It did not help me write my build script, and left me frustrated.

I skim pages rather than read every single word of them (sorry!), and the first thing I've noticed when looking for simple solution to copy&paste was this example:

  Command::new("gcc").arg("src/hello.c")
                       .arg("-c")
                       .arg("-o")
                       .arg(format!("{}/hello.o", out_dir))
                       .status()
                       .unwrap();
    Command::new("ar").arg("crus")
                      .arg("libhello.a")
                      .arg("hello.o")
                      .cwd(&out_dir)
                      .status()
                      .unwrap();

When Cargo told me not to use bash and I found that as an answer, I was incredibly annoyed. It's replacing 2 lines of simple bash code with 20 lines of Rust, without gaining any portability, functionality or readability.
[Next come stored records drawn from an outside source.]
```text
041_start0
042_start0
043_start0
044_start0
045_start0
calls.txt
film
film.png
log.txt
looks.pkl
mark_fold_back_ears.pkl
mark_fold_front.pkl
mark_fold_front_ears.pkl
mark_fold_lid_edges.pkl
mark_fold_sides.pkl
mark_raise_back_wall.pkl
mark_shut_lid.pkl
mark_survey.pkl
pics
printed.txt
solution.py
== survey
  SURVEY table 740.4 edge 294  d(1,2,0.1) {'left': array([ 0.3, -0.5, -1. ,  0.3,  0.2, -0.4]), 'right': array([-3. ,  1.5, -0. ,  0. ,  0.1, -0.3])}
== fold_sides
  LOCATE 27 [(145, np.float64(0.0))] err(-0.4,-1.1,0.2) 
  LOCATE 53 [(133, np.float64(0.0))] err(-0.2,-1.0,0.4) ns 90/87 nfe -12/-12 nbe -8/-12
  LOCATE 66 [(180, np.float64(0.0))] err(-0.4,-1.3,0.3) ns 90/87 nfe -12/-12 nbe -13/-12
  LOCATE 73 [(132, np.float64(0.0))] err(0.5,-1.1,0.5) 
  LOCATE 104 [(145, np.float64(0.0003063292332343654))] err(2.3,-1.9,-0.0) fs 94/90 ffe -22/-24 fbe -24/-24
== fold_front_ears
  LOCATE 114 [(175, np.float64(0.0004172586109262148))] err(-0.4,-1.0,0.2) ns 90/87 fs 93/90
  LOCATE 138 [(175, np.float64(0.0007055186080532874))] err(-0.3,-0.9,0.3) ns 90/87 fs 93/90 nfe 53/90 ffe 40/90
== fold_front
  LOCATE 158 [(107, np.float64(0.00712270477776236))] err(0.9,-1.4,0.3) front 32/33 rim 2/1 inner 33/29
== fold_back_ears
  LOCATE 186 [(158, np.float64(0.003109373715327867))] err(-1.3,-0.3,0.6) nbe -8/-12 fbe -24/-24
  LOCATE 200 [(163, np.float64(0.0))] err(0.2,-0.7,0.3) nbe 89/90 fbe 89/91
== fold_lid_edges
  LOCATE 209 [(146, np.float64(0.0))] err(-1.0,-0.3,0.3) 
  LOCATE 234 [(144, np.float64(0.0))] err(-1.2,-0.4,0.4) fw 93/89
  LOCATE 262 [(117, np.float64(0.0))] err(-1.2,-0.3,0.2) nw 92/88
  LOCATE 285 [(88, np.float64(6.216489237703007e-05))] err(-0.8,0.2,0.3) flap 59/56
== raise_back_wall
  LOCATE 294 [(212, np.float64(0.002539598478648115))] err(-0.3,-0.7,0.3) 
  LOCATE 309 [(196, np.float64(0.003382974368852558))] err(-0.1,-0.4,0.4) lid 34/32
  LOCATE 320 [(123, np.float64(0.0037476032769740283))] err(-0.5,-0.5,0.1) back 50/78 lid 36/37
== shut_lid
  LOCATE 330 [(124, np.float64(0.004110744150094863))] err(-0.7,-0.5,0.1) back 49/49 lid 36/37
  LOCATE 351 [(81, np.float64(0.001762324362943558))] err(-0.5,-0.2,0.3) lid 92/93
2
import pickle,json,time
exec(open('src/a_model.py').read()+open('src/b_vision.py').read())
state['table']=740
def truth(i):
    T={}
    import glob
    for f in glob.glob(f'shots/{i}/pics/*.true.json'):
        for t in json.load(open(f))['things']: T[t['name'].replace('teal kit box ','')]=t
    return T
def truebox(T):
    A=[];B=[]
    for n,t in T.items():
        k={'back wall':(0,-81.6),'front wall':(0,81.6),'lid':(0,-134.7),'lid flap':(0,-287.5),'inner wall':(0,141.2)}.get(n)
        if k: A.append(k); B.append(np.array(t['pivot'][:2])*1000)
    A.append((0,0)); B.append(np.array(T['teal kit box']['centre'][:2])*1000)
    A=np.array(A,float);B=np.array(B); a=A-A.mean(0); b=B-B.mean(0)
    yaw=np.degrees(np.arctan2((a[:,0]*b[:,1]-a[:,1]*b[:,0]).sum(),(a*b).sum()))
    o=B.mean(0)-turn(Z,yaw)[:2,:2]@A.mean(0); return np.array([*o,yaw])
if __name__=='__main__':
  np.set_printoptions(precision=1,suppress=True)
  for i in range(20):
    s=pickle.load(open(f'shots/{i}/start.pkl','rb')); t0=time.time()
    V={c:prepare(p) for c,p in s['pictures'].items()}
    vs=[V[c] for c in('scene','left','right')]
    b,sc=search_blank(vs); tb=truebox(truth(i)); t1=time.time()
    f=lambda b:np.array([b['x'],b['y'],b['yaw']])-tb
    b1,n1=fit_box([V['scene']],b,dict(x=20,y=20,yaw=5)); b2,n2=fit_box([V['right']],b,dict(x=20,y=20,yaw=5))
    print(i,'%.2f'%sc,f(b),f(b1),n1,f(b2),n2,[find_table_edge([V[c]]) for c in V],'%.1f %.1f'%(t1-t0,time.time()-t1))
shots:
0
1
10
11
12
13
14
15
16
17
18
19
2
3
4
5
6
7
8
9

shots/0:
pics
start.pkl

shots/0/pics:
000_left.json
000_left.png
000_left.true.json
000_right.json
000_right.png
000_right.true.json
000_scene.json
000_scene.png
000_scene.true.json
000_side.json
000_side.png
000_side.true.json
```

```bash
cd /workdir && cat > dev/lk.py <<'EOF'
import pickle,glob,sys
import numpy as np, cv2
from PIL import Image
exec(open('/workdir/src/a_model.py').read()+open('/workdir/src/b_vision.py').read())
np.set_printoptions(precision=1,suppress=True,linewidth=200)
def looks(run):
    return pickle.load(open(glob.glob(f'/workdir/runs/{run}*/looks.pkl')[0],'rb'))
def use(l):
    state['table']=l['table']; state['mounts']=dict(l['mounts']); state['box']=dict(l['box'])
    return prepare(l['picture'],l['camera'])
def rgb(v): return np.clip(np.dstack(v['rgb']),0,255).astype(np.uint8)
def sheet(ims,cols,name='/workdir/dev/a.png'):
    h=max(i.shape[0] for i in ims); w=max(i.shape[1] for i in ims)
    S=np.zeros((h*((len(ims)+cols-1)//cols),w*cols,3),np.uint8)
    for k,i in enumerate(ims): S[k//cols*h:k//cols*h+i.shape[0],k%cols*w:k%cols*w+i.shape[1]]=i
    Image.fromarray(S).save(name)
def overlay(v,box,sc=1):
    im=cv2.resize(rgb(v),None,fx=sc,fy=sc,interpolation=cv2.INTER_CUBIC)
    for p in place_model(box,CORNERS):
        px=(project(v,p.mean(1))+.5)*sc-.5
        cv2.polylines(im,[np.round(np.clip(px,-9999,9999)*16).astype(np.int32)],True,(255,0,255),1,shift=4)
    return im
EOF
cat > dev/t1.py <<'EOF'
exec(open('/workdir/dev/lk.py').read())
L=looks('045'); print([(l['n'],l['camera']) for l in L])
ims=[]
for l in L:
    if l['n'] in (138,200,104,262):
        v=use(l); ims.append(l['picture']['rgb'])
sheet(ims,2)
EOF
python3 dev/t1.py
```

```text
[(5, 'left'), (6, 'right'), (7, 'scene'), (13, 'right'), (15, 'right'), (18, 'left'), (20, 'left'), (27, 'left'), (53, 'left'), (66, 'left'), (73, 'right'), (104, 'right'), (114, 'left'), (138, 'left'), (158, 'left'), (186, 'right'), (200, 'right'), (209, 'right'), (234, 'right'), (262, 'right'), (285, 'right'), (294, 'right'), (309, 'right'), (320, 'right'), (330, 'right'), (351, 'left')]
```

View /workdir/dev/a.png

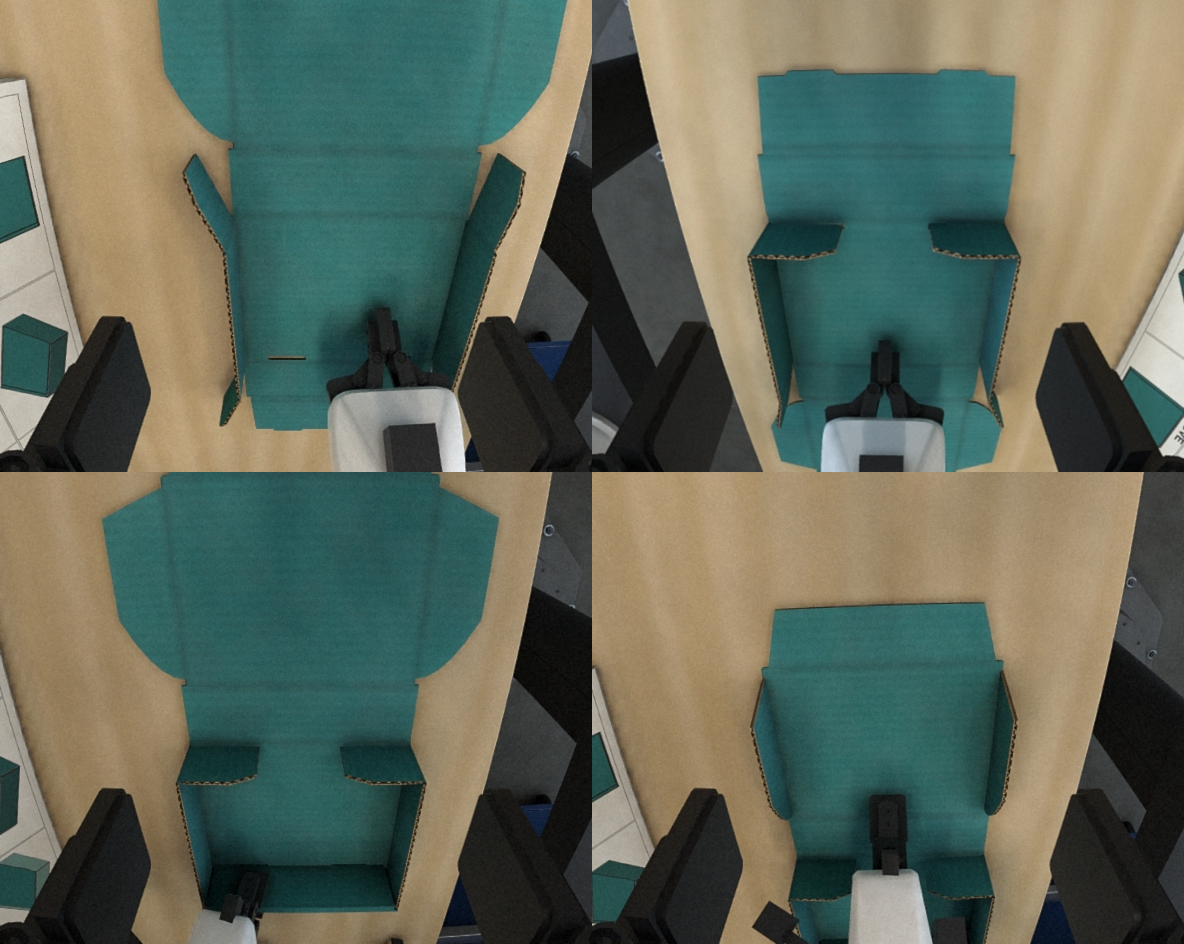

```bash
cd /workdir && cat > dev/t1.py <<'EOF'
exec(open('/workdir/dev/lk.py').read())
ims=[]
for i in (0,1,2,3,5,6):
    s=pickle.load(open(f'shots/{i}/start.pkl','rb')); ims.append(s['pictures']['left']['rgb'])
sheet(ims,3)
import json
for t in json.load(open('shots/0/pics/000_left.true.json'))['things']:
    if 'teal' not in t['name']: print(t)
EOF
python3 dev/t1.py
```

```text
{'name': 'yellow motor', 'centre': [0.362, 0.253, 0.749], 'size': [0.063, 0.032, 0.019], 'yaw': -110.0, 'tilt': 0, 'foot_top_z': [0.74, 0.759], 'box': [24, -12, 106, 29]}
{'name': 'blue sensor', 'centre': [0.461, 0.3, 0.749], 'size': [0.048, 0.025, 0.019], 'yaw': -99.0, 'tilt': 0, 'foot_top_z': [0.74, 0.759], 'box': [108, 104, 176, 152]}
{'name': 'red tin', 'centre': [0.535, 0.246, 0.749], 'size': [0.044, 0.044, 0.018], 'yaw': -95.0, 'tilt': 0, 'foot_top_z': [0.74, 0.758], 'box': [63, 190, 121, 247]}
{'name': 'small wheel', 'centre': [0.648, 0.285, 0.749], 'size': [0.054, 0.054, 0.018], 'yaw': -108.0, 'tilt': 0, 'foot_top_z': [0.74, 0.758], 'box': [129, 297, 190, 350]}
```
It just shows Rust is a bad tool for the job (I'm not writing my build scripts in C, so I'm not going to write them in Rust).

And regardless of whether using Rust instead of bash is a good idea, this example isn't even the correct answer to the problem.

As far as I understand this document, the solutions for building custom C code are:

  1. Admittedly pointless practice that doesn't solve any problems caused by non-portability of bash invoking GCC
  2. "Hand-wavy" example that requires a library which is entirely hypothetical and can't actually be used, so this leaves only the option no.1.

Instead of an essay that explores only bad options, could you include real working examples that represent the best practice you're advocating for?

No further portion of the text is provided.